Minimum Viable Belief is also about creating a organizational culture that is experimental, creative, and flexible, and yet grounded, focused, and faithful. MVB allows the community and its members to navigate around massive and complex obstacles while continuing to tack towards its ultimate goal. It empowers startup communities and organizations to be sufficiently self-directing, self-correcting, and tenacious that they can survive the departures of their founders and their transition to their community’s full scale.

A problem most faith communities have is that most of the time we never get past asking ourselves the question, “What?,” as in, “what programs should we offer?” And if we are going to do any tweaking of anything we do, it comes up here. Once in a while we dive a little deeper, asking, “How?,” as in, “How do we get this approved?” Unfortunately, we seldom get to “Why?,” as in “What is our motivation for doing this in the first place?” I say unfortunately, since just asking Why once is not enough: we tend to have a different Why for every What. Rather, we have to keep asking Why until we get to the “Why of Whys.” Exactly how you get to that transcendent Why is what this and the next blog post are about.

While an overarching vision can provide a theological grounding for a faith community, it was not conceived simply as the result of an abstract theological thought process. Rather, it grew out of my practical, pastoral, congregational experience. First, as a newly-minted priest serving as the assistant pastor in a church in Gaithersburg, Maryland, I watched from afar as a seemingly-promising church plant in Germantown, the next city over, became entangled in an intense conflict over human sexuality, chose sides, broke apart, and died.

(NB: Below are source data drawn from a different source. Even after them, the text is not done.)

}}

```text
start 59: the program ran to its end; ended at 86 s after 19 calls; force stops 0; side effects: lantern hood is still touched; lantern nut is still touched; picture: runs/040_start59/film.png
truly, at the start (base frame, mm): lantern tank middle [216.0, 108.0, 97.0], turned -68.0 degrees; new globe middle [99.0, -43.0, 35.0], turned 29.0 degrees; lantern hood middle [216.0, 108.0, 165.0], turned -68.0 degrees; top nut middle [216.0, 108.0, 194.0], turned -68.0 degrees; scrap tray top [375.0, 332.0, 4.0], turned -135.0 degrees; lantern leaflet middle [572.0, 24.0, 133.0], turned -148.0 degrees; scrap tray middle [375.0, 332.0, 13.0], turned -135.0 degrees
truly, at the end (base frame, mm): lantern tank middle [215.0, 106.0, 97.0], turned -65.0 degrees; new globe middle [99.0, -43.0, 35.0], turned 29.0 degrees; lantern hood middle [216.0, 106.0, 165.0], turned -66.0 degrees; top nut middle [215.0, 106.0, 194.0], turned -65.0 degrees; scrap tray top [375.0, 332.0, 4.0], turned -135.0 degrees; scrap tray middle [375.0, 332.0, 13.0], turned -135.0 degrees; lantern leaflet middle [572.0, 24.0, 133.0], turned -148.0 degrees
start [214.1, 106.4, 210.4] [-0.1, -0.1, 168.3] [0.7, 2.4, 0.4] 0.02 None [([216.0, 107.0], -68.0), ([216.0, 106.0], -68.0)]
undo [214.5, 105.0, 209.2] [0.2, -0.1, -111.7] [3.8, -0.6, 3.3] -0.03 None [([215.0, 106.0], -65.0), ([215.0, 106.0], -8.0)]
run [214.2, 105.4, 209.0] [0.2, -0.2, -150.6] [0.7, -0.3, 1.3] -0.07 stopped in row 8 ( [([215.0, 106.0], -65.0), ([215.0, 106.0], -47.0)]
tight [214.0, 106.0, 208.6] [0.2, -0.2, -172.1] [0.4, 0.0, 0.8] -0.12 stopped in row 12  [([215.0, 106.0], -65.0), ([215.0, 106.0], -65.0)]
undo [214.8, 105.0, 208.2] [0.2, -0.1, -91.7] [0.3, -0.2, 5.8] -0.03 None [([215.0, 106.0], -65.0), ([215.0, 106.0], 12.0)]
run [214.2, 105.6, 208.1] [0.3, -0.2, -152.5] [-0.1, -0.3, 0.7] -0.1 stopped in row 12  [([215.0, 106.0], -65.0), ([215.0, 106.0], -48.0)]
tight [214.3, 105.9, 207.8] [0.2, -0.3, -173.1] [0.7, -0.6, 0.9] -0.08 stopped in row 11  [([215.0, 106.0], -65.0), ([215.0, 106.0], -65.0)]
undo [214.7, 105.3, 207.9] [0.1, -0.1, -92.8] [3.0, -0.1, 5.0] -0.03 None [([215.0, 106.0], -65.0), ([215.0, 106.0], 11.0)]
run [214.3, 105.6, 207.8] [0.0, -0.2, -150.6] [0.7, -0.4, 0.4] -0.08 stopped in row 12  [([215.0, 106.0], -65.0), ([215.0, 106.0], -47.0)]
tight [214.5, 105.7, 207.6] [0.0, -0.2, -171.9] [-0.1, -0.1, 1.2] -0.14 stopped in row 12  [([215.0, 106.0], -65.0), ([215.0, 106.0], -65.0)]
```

As I pondered what had caused the problem and how it might be avoided in the future, I formed a hypothesis. The common wisdom was that the unity in community is built upon uniformity: that the more alike members of a congregation – in beliefs, practice, demographics, and other ways – the more healthy and less likely to split. My hypothesis was exactly the opposite: that the higher the level uniformity required as the “cost of membership,” the less healthy the church and the more likely to split (because there would be more things to fight about). And if that was the case, then my corollary hypothesis would be that congregations that limited their cost of membership to at most a few core beliefs or practices, or perhaps even a core relationship (i.e., with Jesus Christ), would be more healthy and less likely to split.

Don’t underestimate the power of your vision to change the world.
Whether that world is your office, your community,
an industry or a global movement,
you need to have a core belief that what you contribute
can fundamentally change the paradigm or way of thinking about problems.
Leroy Hood – American Scientist, b. 1938

Little was I to know that in just a year or so after I posited those hypotheses, I would be given the opportunity to test those hypotheses when I was asked by the bishop and the bishop’s appointed search committee to head up a new church in the same area as, and with many of the same people from, the church that closed. It was then that we began to feel our way step-by-step toward becoming a new kind of faith community that emotional or controversial issues could not pull apart, that could disagree without being disagreeable, that could not just tolerate but welcome conflicting points of view. Experimentally rather than theoretically, we worked our way through a multi-part process to develop a “living vision” for our community that allowed us to transcend our differences by viewing them through the core beliefs we held in common. This living vision we achieved is what I have come to call Minimum Viable Belief, because it keeps us focused on the one or two most important things we hold most sacred, rather that the myriad doctrines, practices, and teachings that are derived from them. In our case, it was the one thing that makes people Christ followers: Christ’s love for us.